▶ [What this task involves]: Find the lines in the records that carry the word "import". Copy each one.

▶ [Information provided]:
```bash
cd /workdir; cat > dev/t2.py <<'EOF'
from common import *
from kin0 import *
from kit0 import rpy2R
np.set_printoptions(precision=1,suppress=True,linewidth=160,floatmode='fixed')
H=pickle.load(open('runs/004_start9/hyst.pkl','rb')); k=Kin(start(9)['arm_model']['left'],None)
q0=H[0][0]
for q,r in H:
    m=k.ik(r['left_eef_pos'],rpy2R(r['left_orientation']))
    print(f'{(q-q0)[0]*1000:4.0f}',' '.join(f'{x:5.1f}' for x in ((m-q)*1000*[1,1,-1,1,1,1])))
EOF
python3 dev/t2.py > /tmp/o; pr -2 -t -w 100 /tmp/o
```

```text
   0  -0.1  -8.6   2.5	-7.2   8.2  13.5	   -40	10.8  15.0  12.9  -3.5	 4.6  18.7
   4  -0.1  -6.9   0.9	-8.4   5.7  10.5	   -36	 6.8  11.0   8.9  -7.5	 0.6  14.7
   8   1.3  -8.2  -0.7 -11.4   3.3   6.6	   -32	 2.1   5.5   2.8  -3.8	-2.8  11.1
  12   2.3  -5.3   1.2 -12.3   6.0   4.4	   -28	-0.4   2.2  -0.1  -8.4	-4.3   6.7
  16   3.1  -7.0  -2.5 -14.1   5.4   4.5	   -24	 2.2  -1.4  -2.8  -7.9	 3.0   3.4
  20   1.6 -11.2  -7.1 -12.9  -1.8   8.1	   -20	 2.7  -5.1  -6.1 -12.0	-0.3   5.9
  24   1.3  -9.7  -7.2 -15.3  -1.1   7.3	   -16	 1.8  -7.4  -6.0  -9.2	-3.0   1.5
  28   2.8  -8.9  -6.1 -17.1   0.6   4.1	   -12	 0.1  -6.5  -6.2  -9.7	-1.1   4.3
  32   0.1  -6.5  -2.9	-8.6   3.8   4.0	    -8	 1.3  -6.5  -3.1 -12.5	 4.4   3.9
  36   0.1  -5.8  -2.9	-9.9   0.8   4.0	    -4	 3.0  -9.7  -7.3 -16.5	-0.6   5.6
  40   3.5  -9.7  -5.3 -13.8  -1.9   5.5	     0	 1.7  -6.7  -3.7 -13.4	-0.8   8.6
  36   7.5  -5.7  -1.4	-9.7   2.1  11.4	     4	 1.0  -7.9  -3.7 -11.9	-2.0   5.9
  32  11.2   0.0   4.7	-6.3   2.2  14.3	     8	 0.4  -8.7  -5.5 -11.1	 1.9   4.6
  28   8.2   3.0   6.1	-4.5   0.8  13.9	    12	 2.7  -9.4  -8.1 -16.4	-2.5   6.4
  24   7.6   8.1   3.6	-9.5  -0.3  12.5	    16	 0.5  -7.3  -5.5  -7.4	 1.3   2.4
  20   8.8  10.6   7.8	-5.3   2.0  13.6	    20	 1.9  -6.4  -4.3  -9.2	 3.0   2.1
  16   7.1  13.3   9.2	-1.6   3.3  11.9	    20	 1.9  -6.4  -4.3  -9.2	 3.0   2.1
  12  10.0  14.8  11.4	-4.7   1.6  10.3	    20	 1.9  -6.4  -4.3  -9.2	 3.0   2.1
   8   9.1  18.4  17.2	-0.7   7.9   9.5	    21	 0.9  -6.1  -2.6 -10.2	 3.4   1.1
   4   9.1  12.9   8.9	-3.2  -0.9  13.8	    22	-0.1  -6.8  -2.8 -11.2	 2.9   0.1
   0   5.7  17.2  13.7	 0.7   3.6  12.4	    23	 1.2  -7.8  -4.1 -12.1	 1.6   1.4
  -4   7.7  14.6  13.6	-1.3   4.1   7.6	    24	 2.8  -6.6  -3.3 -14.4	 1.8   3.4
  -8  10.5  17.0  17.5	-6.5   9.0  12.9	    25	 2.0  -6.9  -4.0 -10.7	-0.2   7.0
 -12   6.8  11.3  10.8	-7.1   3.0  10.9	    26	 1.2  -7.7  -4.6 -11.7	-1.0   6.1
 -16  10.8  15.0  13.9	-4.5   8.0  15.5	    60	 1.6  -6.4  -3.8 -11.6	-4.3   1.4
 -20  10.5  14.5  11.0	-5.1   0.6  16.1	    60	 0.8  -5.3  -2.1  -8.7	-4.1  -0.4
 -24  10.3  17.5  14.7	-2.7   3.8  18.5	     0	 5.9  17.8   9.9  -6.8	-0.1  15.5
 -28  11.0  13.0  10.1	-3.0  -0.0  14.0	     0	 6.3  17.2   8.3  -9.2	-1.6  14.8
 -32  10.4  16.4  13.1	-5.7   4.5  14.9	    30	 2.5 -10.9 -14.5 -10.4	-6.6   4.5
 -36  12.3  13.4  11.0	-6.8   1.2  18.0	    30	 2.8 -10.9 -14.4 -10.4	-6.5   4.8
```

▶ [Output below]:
from common import *
from kin0 import *
from kit0 import rpy2R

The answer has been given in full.